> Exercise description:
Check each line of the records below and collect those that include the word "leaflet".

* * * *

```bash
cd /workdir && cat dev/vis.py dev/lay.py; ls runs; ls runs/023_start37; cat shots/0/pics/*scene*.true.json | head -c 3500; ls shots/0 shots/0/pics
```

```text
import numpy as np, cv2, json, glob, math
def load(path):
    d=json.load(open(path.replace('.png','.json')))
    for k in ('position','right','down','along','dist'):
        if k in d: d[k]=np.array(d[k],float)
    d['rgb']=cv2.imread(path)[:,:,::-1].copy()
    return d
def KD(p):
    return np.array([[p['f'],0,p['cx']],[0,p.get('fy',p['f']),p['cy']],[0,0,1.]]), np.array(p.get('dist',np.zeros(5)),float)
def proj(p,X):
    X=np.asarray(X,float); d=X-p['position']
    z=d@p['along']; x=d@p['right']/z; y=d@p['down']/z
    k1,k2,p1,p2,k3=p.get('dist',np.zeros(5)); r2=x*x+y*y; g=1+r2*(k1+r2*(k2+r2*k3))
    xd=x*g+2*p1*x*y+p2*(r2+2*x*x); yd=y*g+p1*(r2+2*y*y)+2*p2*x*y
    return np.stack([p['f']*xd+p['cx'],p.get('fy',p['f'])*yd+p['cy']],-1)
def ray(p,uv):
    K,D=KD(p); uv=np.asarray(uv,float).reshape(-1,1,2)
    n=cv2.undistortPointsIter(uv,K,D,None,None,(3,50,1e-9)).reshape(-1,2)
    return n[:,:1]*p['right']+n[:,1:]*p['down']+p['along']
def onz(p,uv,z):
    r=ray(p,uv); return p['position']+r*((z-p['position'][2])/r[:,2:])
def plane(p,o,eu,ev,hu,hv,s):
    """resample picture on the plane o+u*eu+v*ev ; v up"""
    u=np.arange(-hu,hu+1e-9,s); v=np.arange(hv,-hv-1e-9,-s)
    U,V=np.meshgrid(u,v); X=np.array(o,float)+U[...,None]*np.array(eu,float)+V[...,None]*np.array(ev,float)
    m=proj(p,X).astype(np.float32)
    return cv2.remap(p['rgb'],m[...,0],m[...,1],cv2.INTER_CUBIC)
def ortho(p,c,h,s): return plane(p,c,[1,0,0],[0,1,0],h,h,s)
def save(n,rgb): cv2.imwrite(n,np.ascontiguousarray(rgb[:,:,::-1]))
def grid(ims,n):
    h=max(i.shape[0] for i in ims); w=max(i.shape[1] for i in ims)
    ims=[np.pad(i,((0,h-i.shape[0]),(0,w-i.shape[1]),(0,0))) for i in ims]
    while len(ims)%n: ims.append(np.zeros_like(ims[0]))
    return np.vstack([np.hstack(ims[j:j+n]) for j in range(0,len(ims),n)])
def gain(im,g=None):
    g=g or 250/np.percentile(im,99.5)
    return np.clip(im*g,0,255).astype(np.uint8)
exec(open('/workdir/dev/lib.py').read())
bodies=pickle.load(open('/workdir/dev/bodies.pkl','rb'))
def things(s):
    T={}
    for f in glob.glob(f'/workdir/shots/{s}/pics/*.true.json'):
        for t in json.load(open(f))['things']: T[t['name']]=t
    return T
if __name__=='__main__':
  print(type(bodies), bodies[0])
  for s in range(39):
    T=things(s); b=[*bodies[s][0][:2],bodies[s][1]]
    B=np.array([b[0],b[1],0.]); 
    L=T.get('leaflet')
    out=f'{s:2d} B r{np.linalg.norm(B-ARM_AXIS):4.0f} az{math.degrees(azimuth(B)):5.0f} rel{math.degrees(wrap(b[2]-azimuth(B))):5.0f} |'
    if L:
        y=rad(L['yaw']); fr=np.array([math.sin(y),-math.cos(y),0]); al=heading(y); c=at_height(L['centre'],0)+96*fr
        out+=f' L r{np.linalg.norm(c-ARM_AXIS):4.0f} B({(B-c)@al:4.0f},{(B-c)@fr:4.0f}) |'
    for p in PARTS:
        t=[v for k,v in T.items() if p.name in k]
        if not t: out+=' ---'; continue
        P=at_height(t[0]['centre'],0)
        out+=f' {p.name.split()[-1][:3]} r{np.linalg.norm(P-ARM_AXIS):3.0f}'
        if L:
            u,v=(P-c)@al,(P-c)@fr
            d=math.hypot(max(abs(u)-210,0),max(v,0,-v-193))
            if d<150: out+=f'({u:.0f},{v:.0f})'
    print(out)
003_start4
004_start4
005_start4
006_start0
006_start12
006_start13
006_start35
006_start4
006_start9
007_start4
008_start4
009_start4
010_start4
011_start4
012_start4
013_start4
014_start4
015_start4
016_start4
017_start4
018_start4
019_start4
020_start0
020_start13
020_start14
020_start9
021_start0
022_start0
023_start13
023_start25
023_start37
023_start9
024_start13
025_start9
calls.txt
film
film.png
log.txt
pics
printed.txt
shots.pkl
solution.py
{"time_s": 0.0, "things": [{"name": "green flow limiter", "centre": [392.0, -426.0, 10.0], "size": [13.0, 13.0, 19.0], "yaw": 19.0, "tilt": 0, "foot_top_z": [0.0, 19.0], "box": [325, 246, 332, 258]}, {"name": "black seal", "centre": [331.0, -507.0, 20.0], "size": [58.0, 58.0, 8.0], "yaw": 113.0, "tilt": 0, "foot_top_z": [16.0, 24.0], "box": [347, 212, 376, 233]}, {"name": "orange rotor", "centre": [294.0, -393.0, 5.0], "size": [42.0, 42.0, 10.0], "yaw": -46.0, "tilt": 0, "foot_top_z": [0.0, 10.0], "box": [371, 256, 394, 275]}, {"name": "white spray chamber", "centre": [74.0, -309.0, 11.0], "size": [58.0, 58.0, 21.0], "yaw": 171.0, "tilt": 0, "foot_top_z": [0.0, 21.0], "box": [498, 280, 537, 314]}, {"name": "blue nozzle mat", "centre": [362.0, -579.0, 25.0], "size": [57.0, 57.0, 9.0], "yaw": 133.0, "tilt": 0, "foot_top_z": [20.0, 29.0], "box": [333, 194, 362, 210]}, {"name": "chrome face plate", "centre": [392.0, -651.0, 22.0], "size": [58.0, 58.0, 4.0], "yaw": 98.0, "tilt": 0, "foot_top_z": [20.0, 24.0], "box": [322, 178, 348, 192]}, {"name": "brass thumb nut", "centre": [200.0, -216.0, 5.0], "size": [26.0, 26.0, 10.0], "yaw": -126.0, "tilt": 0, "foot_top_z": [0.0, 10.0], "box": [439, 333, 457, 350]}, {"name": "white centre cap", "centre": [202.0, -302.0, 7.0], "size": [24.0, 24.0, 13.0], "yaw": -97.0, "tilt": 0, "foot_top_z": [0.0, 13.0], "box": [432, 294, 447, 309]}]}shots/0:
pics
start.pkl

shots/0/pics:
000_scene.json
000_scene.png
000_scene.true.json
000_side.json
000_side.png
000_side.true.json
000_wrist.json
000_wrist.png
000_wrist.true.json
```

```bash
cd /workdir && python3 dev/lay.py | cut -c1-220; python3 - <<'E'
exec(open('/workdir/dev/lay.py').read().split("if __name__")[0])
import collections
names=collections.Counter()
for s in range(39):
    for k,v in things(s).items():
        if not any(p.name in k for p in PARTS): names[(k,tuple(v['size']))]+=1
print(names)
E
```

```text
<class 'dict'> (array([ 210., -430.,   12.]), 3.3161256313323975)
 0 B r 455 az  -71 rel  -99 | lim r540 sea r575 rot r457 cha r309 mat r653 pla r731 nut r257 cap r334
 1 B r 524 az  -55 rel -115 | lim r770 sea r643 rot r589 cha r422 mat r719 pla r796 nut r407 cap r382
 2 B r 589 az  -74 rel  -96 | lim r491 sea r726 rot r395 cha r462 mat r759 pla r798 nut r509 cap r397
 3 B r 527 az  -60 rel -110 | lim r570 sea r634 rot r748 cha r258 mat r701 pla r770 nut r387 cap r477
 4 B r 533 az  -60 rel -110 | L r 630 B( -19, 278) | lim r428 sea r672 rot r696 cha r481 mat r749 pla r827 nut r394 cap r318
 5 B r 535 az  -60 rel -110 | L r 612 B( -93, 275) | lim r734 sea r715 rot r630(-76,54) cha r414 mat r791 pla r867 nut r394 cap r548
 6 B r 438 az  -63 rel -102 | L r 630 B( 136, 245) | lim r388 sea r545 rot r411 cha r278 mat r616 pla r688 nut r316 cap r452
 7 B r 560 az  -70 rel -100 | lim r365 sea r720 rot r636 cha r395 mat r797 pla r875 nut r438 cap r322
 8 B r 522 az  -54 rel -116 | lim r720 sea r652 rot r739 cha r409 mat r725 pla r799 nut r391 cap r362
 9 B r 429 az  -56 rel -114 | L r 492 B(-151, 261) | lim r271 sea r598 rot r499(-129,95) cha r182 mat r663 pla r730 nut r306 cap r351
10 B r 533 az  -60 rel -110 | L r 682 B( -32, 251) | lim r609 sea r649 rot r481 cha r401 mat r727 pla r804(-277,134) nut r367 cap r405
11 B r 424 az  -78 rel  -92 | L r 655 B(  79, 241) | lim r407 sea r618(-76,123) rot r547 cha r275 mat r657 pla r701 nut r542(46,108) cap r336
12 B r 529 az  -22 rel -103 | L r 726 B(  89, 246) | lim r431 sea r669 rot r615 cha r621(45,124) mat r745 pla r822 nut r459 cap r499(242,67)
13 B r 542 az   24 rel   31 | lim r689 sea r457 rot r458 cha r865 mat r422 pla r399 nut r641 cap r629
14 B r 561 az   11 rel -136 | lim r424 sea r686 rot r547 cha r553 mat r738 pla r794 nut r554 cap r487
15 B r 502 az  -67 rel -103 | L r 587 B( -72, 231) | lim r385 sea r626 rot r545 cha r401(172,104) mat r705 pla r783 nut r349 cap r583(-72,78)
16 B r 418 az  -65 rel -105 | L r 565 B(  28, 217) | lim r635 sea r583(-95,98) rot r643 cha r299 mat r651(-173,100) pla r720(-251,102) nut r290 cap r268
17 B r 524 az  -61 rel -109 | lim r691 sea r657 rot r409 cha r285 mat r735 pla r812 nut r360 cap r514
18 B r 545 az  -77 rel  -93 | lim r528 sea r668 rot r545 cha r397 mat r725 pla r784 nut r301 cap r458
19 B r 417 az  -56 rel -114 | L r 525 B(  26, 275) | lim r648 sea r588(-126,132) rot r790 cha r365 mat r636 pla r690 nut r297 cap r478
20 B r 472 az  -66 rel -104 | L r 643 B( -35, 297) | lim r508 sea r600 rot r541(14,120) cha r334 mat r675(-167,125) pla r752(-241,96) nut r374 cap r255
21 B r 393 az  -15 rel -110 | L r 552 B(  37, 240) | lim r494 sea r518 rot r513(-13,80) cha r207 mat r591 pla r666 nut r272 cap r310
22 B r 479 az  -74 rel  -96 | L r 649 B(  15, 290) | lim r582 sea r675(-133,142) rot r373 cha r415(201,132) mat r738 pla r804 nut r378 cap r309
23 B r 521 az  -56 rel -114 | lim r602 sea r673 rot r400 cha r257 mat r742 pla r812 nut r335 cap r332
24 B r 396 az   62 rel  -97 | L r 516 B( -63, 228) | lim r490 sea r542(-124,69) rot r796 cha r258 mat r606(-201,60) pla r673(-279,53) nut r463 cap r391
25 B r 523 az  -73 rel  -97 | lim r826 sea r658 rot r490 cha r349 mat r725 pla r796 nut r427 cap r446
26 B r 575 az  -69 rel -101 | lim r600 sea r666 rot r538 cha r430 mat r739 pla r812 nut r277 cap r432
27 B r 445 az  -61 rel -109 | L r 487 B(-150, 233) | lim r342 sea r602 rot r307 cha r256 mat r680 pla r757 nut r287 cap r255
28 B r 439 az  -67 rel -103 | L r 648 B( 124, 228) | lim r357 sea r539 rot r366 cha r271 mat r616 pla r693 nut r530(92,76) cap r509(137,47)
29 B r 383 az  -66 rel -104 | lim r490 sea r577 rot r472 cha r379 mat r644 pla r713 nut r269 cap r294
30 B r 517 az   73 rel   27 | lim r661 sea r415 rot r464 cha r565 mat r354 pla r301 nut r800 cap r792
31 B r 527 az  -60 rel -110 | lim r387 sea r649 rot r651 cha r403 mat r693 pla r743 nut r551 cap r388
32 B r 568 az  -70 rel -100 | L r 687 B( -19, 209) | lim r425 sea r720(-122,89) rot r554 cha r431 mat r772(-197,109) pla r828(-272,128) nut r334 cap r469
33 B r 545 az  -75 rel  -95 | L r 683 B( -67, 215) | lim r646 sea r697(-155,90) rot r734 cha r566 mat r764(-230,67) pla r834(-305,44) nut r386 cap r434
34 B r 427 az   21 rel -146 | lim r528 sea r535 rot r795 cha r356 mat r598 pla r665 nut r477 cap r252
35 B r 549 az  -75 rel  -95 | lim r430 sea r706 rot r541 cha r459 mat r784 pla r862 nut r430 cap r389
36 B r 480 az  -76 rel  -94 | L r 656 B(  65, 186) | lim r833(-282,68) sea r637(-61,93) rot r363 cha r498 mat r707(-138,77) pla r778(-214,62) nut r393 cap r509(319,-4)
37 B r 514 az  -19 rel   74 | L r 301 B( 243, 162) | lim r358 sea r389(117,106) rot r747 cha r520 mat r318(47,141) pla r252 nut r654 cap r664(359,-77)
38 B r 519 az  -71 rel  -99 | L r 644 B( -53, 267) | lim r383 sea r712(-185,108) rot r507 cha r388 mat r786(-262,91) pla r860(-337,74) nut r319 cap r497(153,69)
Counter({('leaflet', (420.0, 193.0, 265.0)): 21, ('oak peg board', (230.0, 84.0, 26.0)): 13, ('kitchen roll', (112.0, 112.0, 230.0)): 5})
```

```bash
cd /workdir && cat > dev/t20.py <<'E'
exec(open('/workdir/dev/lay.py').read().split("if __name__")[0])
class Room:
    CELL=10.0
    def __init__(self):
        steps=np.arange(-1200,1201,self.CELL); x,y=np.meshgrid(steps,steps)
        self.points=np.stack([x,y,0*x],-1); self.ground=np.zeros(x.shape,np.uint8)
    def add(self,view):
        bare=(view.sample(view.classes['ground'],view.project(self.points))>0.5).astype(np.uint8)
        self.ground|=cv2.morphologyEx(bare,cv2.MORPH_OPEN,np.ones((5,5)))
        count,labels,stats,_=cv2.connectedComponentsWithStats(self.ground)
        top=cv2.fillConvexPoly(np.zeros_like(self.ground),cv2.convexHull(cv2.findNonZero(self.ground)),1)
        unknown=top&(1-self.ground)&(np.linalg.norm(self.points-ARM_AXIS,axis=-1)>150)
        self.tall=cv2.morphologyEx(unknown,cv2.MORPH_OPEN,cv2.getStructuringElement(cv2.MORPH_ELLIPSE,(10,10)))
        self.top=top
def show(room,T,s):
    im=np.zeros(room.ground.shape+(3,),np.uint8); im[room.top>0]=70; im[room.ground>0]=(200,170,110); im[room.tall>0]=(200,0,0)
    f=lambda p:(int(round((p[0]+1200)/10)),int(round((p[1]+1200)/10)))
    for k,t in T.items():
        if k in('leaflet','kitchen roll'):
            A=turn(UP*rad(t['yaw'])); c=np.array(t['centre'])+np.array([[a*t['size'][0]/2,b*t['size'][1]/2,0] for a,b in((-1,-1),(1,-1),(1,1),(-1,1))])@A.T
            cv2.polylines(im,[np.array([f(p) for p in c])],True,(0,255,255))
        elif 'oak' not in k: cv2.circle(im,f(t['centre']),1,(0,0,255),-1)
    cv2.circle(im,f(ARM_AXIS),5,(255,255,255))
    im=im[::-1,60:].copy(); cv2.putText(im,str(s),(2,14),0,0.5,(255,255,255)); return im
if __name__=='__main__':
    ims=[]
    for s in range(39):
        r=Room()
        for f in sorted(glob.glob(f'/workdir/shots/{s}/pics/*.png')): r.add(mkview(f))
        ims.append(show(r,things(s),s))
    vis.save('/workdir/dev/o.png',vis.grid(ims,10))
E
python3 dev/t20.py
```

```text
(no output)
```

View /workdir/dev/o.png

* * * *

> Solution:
    L=T.get('leaflet')
Counter({('leaflet', (420.0, 193.0, 265.0)): 21, ('oak peg board', (230.0, 84.0, 26.0)): 13, ('kitchen roll', (112.0, 112.0, 230.0)): 5})
        if k in('leaflet','kitchen roll'):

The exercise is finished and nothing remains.